You are viewing a free preview of this lesson.
Subscribe to unlock all 10 lessons in this course and every other course on LearningBro.
Second-wave feminism (c. 1960s–1980s) was the period in which feminism became a fully developed political ideology rather than a single-issue campaign. Where the first wave fought for legal and political rights, the second wave turned to the deeper structures of women's subordination — the family, sexuality, reproduction, the workplace, and the very meaning of gender. It is also the period in which feminism's internal strands crystallised into the recognisable forms — liberal, socialist/Marxist, and radical — that dominate exam questions. Mastering the distinctions between them, and the central disagreement they express about the root cause of oppression, is the single most important skill for the 24-mark question.
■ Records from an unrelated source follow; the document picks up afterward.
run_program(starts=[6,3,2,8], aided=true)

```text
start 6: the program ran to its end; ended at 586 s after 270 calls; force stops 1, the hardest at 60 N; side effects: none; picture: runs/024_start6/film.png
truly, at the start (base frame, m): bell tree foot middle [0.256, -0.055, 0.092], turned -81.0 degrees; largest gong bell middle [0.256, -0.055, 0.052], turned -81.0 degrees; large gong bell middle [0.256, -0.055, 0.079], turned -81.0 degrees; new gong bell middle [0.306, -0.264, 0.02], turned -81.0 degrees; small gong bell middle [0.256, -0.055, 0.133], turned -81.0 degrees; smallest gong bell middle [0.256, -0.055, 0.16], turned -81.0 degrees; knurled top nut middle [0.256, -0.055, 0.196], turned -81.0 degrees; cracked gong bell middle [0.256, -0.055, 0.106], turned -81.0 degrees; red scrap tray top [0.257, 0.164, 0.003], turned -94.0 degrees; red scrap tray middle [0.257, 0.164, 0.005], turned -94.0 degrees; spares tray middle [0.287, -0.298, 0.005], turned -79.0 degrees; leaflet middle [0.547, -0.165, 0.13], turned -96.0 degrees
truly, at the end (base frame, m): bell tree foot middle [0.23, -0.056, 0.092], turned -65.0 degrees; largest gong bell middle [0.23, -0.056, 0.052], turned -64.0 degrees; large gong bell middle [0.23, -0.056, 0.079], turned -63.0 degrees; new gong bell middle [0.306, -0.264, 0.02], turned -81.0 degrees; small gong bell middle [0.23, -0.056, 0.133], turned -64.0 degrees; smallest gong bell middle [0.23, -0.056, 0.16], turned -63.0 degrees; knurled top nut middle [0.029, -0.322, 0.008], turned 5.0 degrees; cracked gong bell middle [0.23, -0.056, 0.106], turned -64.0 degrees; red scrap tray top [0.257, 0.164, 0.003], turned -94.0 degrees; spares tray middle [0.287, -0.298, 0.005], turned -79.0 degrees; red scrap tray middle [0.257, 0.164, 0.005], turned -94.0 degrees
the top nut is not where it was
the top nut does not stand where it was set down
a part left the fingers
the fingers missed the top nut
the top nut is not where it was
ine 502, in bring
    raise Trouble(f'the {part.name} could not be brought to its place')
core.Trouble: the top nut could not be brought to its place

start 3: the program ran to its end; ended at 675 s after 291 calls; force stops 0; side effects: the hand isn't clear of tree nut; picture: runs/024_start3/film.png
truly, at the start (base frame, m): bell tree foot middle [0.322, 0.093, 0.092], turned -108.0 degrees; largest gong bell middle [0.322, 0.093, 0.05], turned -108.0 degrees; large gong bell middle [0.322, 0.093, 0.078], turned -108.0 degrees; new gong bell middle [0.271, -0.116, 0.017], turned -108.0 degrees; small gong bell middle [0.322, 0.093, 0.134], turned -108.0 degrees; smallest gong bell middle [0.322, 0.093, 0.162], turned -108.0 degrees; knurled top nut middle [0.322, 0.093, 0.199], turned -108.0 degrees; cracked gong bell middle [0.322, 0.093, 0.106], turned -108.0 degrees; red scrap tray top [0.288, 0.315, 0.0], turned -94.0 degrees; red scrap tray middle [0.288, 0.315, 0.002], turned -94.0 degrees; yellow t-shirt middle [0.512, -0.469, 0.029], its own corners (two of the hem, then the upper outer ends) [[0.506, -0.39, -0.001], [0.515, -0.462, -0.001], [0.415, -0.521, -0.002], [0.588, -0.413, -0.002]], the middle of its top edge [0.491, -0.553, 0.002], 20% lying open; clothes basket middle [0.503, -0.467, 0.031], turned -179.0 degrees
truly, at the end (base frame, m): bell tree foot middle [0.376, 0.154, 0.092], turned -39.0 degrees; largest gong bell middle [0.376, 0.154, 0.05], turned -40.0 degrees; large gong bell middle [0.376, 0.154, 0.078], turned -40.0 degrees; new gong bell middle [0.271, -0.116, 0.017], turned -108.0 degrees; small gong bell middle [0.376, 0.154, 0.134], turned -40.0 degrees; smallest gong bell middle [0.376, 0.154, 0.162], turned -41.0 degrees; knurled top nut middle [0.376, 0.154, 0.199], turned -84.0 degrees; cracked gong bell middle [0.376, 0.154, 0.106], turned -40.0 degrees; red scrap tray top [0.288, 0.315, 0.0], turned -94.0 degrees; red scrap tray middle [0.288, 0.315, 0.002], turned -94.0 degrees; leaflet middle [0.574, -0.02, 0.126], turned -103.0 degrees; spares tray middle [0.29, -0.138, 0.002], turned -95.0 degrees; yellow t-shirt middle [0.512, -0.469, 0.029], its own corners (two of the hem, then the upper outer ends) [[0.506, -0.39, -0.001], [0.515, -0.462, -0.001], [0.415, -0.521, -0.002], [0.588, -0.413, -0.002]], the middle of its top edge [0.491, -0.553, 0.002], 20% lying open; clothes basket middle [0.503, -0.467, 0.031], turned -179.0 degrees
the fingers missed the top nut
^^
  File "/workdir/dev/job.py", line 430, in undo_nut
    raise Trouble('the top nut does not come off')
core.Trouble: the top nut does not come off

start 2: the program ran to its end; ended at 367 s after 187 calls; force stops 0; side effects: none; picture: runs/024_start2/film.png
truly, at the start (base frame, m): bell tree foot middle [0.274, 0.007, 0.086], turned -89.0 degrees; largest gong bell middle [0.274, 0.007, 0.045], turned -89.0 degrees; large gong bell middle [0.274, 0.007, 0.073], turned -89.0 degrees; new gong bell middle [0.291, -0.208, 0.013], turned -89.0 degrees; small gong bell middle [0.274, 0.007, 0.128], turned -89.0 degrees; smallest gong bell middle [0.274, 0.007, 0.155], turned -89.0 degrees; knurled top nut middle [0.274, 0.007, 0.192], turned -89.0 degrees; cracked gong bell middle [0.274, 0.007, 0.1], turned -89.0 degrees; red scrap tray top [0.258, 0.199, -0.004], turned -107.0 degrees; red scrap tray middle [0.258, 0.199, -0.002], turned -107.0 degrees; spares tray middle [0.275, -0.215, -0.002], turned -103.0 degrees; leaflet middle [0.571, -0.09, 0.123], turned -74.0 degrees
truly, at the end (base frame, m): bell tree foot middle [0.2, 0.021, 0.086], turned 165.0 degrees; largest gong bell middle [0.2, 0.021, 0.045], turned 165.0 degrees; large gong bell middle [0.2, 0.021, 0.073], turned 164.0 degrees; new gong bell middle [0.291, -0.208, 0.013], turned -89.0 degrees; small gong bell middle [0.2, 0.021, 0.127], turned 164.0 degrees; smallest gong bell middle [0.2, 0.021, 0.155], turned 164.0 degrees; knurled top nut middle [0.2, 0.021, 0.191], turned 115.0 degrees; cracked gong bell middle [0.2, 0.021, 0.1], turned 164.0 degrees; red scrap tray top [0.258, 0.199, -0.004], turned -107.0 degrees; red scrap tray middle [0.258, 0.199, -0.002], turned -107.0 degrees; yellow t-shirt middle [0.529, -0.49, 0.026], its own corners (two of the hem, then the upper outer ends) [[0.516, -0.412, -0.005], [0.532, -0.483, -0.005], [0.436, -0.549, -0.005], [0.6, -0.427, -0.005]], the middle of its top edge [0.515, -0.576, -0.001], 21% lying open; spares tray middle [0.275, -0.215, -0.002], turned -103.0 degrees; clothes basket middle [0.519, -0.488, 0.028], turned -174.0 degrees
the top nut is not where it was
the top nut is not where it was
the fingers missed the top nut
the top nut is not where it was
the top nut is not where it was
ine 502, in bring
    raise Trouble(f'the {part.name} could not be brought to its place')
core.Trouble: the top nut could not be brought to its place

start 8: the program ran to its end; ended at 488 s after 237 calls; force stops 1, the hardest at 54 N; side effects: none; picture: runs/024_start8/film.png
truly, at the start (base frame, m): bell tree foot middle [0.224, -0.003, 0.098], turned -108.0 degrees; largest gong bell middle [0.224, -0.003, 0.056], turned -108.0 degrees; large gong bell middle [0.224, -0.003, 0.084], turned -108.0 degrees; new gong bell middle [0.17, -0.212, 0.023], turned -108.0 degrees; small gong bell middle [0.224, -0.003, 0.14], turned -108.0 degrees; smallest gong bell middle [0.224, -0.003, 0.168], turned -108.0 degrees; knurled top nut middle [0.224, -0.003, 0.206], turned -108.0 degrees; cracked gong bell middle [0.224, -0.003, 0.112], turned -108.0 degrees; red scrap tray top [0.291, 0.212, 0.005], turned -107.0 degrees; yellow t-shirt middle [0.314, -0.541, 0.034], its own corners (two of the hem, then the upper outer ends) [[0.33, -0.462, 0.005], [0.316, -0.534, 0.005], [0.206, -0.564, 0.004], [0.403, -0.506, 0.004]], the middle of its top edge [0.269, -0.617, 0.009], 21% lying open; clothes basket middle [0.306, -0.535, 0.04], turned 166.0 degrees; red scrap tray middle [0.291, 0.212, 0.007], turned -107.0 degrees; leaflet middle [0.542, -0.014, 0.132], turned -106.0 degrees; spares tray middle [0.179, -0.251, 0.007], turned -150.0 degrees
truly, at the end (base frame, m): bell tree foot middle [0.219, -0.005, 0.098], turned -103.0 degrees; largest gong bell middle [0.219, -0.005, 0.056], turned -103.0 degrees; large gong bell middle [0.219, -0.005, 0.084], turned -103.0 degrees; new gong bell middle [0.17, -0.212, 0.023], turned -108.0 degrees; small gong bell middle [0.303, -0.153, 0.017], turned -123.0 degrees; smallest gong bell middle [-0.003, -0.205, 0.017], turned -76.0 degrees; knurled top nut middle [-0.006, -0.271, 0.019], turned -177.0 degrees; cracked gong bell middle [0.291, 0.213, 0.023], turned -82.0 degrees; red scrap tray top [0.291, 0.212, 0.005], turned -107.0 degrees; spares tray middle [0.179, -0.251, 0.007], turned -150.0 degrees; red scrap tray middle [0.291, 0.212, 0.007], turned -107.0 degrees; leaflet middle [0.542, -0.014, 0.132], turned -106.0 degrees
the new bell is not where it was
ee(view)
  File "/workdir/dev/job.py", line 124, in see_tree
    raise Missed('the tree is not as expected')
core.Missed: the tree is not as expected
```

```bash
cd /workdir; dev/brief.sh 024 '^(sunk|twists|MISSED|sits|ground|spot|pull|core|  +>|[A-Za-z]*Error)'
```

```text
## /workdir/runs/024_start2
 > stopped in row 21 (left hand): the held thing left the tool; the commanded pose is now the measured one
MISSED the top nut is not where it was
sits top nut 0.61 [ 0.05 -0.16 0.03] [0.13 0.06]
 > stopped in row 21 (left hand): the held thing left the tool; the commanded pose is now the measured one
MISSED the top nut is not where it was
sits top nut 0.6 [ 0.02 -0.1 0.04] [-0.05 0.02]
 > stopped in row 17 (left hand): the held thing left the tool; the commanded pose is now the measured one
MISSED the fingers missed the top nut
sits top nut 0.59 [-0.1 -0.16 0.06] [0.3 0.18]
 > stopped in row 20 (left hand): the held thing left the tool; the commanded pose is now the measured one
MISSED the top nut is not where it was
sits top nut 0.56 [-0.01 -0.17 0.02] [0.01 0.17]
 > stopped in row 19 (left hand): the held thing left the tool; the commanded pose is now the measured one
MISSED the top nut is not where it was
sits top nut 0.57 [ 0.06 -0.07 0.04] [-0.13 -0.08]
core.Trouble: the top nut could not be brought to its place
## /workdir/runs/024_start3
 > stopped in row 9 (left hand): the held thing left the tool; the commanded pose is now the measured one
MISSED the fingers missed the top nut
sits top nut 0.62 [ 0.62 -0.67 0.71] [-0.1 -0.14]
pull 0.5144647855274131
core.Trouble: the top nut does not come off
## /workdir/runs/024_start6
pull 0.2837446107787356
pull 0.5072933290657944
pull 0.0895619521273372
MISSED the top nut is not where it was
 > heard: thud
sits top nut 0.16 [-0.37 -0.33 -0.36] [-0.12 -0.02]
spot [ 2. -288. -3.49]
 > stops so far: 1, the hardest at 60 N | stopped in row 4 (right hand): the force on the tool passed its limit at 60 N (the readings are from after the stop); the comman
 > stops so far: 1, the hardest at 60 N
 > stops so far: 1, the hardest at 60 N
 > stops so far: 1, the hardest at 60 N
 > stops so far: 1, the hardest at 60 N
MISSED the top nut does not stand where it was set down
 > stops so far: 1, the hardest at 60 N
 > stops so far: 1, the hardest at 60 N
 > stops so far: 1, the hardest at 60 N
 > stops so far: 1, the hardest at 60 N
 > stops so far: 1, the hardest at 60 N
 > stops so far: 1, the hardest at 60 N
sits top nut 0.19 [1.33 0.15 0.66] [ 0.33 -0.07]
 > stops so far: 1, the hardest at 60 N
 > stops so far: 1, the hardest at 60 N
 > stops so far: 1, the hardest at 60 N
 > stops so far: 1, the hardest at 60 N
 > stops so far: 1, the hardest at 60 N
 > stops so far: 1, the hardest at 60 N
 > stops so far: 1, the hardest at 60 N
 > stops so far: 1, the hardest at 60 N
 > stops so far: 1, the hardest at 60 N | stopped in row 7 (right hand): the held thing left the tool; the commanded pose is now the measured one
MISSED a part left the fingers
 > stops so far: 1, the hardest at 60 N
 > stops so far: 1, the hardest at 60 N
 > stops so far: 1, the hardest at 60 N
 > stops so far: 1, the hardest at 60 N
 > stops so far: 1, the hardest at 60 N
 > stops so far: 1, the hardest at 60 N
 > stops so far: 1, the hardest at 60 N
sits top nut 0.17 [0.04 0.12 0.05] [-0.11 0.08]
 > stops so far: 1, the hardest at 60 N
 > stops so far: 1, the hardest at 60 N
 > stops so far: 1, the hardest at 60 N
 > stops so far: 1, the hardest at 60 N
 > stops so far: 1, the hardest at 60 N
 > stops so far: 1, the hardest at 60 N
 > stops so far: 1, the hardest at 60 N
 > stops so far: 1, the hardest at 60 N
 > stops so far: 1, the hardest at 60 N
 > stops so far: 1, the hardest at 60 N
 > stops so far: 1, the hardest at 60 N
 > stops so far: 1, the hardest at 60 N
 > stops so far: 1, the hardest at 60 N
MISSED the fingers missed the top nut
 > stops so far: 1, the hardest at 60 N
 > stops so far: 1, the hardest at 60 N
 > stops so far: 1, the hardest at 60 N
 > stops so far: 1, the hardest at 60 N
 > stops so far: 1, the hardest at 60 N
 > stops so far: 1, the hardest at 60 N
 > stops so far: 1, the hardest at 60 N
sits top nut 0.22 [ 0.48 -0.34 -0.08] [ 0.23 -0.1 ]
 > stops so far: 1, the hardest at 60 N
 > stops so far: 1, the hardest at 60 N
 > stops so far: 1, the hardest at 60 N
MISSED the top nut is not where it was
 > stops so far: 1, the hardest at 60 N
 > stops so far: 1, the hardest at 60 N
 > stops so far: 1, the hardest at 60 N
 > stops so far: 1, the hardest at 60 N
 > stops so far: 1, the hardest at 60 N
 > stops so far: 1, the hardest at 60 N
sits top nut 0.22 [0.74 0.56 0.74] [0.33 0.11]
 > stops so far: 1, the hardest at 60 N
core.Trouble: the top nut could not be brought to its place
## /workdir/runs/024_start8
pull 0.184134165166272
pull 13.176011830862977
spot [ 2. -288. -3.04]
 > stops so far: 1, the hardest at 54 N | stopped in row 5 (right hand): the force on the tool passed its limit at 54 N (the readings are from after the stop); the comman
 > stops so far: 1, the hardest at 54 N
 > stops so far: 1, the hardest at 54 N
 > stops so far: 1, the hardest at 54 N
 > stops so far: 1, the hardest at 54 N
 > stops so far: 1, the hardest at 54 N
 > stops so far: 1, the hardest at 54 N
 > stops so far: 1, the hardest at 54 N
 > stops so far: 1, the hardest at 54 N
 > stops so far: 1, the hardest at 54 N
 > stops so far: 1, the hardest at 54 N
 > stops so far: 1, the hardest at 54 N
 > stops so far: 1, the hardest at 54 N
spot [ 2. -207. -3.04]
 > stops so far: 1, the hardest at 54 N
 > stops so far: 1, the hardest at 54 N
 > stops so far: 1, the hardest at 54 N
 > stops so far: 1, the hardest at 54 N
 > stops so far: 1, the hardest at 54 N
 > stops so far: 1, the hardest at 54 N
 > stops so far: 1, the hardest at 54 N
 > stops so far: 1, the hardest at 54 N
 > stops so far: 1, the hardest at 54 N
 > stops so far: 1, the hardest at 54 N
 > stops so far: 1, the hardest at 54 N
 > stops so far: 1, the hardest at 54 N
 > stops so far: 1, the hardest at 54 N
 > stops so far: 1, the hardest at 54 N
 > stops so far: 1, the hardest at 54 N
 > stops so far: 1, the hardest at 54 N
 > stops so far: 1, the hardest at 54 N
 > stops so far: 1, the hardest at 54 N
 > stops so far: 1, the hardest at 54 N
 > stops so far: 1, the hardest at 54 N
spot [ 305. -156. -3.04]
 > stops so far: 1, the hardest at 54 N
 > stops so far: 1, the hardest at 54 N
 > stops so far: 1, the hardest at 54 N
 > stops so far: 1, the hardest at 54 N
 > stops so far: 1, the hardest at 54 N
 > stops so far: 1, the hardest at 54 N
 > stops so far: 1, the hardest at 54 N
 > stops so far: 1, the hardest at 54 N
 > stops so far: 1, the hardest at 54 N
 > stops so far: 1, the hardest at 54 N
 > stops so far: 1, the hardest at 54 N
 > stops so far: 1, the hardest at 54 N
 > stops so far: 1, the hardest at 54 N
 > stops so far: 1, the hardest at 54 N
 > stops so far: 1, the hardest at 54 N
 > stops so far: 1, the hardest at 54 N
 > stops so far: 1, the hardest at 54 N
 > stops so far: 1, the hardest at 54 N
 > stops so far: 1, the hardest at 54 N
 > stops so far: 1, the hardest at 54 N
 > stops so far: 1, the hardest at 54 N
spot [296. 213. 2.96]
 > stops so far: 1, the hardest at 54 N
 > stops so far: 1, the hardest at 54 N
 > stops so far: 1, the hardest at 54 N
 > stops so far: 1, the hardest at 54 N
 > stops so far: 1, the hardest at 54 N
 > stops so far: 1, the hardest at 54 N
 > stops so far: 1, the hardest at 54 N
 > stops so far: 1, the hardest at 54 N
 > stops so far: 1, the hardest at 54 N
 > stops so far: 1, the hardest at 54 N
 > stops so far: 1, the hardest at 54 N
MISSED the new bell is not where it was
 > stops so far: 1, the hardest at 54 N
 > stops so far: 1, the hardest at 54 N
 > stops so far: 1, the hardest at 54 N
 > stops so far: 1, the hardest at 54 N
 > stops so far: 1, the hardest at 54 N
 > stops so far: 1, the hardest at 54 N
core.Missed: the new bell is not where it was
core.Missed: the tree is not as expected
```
For the Edexcel specification, the second wave is in many ways the centre of gravity of the whole topic. Three of the five named feminist thinkers — de Beauvoir (whose Second Sex underpins the wave), Millett, and Rowbotham — are most closely associated with this period, and the strands developed here supply the conceptual framework for almost any feminism question. A 24-mark answer that can move confidently between the liberal, socialist, and radical analyses of the second wave, attaching the right thinker and the right concept to each, and can evaluate their disagreements rather than merely describe them, has the essential architecture of a top-band response.
Second-wave feminism grew out of the wider upheavals of the 1960s:
Out of this ferment came the slogan that defined the era — "the personal is political" — and the insight that the home and the bedroom were as much sites of power as the parliament and the factory.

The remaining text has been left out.